Empresas desperdiçam bilhões em infraestrutura digital mal governada, aponta relatório

Desperdício corporativo em infraestrutura digital pode chegar a US$ 44,5 bilhões em 2025 por falta de governança, segundo relatório FinOps.

ATLAS.
tech & business · o portal da Upnetix
Negócio Digital · análise

Empresas desperdiçam bilhões em infraestrutura digital mal governada, aponta relatório

Relatórios indicam que falhas de governança em cloud levam a perdas de até US$ 44,5 bilhões em 2025. O desperdício, antes físico, agora é digital e exige novas estratégias de gestão.

por Atlas Upnetix Review Team · 3 de agosto, 2026 · 7 min de leitura
Compartilhe este artigo: WhatsApp

O desperdício corporativo, tradicionalmente associado a espaços físicos subutilizados e processos administrativos ineficientes, ganhou uma nova face no universo das empresas modernas. Com a transformação digital e a migração acelerada para ambientes em nuvem, o principal centro de perdas financeiras passou a ser a infraestrutura tecnológica mal governada.
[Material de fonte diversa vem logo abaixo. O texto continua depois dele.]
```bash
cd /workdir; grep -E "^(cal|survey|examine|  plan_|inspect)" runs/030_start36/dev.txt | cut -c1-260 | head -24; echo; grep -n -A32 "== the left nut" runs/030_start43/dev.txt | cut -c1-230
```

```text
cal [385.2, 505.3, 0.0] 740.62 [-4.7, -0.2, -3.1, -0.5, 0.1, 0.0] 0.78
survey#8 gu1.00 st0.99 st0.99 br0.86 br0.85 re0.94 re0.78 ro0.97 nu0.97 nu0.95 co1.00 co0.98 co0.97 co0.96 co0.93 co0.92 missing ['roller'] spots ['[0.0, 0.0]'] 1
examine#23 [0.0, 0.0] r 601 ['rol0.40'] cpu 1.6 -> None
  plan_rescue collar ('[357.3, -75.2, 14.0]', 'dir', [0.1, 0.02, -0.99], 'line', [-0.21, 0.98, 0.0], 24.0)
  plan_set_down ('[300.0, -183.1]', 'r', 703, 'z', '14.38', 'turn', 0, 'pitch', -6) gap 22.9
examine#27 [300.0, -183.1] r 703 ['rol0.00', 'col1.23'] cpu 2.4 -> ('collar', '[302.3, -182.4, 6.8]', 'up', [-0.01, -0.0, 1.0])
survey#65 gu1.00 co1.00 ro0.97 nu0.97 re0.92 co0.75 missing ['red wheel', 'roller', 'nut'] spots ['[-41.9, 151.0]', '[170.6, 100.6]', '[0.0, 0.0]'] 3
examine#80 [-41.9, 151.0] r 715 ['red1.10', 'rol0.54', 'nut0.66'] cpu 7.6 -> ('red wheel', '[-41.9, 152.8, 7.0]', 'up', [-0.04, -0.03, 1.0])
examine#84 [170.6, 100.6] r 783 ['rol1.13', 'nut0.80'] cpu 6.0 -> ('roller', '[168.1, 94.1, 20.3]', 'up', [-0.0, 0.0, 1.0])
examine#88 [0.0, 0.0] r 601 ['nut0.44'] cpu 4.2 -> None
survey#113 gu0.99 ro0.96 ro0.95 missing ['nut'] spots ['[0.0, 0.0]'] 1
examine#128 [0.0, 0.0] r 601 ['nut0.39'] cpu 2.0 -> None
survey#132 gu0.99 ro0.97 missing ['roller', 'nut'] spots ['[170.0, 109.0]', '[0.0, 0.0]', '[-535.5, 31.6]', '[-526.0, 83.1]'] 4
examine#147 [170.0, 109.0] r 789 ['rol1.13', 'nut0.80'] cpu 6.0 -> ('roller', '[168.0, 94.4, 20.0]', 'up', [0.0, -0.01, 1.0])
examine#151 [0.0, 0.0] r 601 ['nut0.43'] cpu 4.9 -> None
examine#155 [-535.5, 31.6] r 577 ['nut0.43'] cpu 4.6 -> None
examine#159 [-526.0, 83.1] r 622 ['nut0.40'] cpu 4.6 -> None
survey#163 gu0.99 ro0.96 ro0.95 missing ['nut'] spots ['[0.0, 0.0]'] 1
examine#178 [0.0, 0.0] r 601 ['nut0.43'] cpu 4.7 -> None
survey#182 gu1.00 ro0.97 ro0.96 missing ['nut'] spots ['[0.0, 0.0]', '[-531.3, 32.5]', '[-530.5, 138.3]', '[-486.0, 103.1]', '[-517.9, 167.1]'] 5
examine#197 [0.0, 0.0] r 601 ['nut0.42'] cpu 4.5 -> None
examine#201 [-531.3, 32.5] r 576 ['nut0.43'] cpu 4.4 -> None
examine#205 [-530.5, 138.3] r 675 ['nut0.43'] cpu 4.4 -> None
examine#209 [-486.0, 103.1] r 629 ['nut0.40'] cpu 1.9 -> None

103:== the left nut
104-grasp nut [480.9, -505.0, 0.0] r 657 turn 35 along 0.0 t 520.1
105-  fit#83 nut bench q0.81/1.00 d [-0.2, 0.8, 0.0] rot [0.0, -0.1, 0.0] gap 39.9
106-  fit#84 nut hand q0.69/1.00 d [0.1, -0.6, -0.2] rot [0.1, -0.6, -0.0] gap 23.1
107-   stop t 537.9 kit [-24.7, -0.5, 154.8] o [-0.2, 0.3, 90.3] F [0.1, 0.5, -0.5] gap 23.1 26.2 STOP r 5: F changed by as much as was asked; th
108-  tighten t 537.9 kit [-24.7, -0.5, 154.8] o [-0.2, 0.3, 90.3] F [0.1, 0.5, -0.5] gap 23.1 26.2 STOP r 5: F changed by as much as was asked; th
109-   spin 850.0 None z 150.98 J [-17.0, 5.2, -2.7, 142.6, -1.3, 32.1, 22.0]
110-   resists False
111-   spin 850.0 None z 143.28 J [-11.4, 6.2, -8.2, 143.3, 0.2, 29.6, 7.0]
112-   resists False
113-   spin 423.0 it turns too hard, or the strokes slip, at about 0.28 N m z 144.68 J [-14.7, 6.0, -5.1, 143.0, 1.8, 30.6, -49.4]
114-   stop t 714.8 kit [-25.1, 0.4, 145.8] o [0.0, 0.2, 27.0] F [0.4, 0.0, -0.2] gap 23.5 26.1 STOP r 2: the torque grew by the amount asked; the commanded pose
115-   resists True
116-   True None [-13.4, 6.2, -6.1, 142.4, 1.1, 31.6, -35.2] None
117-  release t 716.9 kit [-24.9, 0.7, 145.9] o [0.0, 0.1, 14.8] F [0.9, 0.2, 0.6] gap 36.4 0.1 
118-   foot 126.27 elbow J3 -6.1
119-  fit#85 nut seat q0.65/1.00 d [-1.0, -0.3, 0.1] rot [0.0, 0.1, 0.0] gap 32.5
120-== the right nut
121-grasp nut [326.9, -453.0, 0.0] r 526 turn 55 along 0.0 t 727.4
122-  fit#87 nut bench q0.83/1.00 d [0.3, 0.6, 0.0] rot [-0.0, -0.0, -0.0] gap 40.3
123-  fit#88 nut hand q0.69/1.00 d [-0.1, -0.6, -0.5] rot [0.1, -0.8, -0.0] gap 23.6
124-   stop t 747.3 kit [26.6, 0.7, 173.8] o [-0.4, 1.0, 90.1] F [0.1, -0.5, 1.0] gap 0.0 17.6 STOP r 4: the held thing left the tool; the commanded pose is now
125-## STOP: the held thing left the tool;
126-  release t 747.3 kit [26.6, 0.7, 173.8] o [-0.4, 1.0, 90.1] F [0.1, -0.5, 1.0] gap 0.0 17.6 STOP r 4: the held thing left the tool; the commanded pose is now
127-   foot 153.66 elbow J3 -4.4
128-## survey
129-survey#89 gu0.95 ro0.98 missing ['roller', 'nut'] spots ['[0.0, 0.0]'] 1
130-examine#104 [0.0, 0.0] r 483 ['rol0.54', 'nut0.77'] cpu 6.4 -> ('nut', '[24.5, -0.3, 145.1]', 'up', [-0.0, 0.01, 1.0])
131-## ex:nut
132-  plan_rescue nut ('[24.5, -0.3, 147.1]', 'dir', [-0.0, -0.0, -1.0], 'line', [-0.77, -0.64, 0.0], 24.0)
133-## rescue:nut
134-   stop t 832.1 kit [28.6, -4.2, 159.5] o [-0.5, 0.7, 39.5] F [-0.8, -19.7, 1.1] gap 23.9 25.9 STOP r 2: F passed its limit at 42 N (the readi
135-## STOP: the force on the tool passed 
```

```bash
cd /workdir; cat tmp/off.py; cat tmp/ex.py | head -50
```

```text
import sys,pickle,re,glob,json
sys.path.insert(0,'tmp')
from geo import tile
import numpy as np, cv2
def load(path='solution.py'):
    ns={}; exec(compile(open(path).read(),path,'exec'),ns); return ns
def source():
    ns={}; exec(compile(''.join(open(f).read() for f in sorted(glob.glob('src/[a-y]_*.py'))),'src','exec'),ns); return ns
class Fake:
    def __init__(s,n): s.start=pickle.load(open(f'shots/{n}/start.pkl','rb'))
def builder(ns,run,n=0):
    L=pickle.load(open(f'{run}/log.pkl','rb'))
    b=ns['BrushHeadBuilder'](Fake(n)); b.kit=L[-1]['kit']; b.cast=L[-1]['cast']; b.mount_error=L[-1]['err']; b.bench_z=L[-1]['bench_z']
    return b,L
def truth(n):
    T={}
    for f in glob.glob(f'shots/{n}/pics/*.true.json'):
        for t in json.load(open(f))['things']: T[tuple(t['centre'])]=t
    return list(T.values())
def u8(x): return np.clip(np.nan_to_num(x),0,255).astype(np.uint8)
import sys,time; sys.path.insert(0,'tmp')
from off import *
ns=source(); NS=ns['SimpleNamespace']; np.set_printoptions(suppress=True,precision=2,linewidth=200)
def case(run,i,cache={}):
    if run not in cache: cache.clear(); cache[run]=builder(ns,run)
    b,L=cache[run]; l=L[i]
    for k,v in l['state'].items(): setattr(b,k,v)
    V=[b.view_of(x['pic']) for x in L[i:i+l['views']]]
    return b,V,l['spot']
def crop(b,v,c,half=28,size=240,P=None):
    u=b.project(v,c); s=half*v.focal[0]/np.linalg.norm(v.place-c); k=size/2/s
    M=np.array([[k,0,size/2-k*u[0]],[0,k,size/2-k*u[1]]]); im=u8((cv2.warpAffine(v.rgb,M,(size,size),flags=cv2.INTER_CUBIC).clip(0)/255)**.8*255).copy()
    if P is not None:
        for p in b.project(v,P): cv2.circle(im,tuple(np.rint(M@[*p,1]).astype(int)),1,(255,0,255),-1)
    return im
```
Relatórios recentes apontam que, em 2025, as empresas poderão desperdiçar até US$ 44,5 bilhões em recursos de cloud computing por falhas de governança e baixa integração entre áreas técnicas e financeiras.

Centro de dados moderno com operadores técnicos usando tablets e laptops em ambiente corporativo claro.
Centro de dados moderno simbolizando a infraestrutura tecnológica crítica para as empresas na era da transformação digital.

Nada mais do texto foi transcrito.